NZ Police and YouTube

November 7, 2007 at 9:53 pm 1 comment

On the face of it, it was just another story that made headlines with the follow up buried deep inside the newspaper months later. Shrug, happens all the time. Yet, this one left me troubled.

First, the headline story. In mid-August, newspapers such as NZ Herald headlined the news about a YouTube video showing English tourists doing 161 km/h being spoken to by police. That is 61 km/h over the speed limit. By law, the cop is required to suspend the motorist’s licence for 28 days. Instead, the video shows them being let off with a warning.

Even now, it sounds like one of those great urban myths. Too-good-to-be-true stuff. In addition, for most people, it is almost inconceivable that a cop would pass up such a great opportunity to meet his speeding tickets target/quota. So…police promised to investigate, YouTube pulled the video, and the story was replaced by the next big thing.

Until today, about three months later.

Buried on today’s page 13 of The Dominion Post was the story “YouTube soft cop stays in shadows” (link to the story is via Stuff and will only work for a few days as The Dominion Post still lives in the pay to view archive world).

Police have decided to shelve the inquiry.
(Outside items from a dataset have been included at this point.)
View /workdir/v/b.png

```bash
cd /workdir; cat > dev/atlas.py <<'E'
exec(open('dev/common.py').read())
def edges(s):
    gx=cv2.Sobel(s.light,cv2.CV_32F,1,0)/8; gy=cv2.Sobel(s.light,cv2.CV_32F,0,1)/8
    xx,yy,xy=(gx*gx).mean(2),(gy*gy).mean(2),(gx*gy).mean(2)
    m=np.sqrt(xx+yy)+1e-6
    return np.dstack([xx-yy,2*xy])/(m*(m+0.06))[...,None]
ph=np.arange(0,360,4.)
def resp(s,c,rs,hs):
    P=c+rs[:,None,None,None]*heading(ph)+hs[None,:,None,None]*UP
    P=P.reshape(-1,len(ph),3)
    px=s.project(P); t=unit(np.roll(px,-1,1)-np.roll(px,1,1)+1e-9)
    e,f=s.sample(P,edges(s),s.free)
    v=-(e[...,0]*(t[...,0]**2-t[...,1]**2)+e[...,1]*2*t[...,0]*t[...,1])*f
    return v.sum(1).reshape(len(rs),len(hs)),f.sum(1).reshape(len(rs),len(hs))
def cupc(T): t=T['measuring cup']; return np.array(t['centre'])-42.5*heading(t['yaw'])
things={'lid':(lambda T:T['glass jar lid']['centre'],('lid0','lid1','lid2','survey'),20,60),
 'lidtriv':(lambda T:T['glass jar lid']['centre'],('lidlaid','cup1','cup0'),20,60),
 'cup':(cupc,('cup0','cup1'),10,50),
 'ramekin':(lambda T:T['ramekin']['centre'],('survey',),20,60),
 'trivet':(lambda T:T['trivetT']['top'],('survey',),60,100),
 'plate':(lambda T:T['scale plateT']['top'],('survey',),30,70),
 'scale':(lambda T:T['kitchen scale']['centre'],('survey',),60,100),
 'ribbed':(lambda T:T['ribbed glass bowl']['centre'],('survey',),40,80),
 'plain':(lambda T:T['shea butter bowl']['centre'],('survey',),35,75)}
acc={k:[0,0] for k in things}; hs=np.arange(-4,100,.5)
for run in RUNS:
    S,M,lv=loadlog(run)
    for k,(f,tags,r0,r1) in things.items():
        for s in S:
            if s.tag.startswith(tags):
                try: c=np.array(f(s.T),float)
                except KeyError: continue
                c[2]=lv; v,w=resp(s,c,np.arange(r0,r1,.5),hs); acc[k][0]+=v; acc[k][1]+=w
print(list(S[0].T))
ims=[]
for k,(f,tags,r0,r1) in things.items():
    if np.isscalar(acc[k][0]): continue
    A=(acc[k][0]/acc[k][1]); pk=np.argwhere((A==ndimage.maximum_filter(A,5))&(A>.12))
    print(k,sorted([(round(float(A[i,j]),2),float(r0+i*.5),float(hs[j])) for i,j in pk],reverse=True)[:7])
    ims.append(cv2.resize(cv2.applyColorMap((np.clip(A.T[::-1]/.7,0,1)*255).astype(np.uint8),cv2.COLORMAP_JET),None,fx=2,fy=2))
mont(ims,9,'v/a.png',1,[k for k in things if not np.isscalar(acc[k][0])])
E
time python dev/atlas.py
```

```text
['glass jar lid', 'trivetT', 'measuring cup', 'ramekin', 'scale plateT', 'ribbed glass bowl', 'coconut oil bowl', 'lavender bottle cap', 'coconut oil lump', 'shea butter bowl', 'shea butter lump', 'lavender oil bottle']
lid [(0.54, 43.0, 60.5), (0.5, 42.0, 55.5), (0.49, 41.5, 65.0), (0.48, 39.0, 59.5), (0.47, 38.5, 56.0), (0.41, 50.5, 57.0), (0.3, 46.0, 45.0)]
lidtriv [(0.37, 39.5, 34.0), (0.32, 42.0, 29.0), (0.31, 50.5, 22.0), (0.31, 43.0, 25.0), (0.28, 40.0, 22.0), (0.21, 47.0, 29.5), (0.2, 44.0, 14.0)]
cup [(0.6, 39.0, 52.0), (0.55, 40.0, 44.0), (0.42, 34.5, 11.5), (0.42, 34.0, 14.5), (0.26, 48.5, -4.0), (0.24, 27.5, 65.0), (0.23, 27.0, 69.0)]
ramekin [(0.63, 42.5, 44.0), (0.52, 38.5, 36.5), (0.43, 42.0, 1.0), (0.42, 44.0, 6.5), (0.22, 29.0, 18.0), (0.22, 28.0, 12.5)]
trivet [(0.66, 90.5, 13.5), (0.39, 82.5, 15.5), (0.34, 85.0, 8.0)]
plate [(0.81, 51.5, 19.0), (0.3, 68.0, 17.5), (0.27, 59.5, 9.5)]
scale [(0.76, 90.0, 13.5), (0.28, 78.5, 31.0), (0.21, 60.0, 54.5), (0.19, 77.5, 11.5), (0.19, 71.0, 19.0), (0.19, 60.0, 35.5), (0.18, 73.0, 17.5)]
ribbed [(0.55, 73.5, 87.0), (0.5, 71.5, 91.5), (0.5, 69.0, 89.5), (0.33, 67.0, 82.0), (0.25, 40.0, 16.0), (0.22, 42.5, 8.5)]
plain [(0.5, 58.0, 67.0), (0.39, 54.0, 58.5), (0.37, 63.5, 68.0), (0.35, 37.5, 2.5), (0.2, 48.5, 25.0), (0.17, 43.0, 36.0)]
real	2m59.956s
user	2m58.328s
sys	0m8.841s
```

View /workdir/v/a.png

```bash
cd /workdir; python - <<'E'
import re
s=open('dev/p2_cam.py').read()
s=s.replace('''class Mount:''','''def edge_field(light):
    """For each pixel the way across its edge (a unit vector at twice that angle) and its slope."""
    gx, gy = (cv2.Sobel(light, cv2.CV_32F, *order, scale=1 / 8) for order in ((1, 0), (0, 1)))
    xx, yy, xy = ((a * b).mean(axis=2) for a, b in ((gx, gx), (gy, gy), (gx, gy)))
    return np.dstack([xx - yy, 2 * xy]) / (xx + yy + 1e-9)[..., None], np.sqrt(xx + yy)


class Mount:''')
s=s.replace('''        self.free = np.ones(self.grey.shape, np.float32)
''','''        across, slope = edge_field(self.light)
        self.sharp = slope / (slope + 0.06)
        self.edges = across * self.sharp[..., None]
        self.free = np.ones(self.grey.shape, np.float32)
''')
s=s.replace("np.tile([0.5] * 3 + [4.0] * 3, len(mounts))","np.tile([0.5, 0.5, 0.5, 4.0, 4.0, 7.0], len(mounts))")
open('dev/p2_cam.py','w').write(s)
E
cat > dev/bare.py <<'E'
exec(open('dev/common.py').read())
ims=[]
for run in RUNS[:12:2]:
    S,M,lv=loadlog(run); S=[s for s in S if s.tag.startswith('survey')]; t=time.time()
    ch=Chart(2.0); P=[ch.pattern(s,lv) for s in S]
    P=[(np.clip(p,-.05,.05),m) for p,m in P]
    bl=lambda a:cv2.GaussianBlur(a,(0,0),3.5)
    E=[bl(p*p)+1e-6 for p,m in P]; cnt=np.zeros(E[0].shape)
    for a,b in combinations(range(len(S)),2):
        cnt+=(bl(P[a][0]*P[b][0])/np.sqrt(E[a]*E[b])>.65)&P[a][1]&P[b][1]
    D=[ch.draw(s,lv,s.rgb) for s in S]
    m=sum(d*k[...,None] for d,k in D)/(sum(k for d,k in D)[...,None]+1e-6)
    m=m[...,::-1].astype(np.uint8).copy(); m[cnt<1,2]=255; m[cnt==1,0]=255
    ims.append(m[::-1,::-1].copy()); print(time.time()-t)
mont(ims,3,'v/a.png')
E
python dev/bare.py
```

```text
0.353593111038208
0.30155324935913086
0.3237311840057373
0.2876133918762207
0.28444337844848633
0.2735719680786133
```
They had taken “it seriously” but they did not get a copy of the video before YouTube pulled it; YouTube did not respond to their emails; and no one came forward to help.

Loose ends tied up, end of story.

What troubles me is:

– would the outcome have been the same if the video had been about something else, say a serious crime or a cop being attacked?

– is police reach really that limited, especially now that YouTube has a New Zealand site?

– what if this is only the tip of the iceberg, as I think it is, of Web 2.0 crime?

Entry filed under: government, identity, NZ, trust, video, Web_2.0. Tags: .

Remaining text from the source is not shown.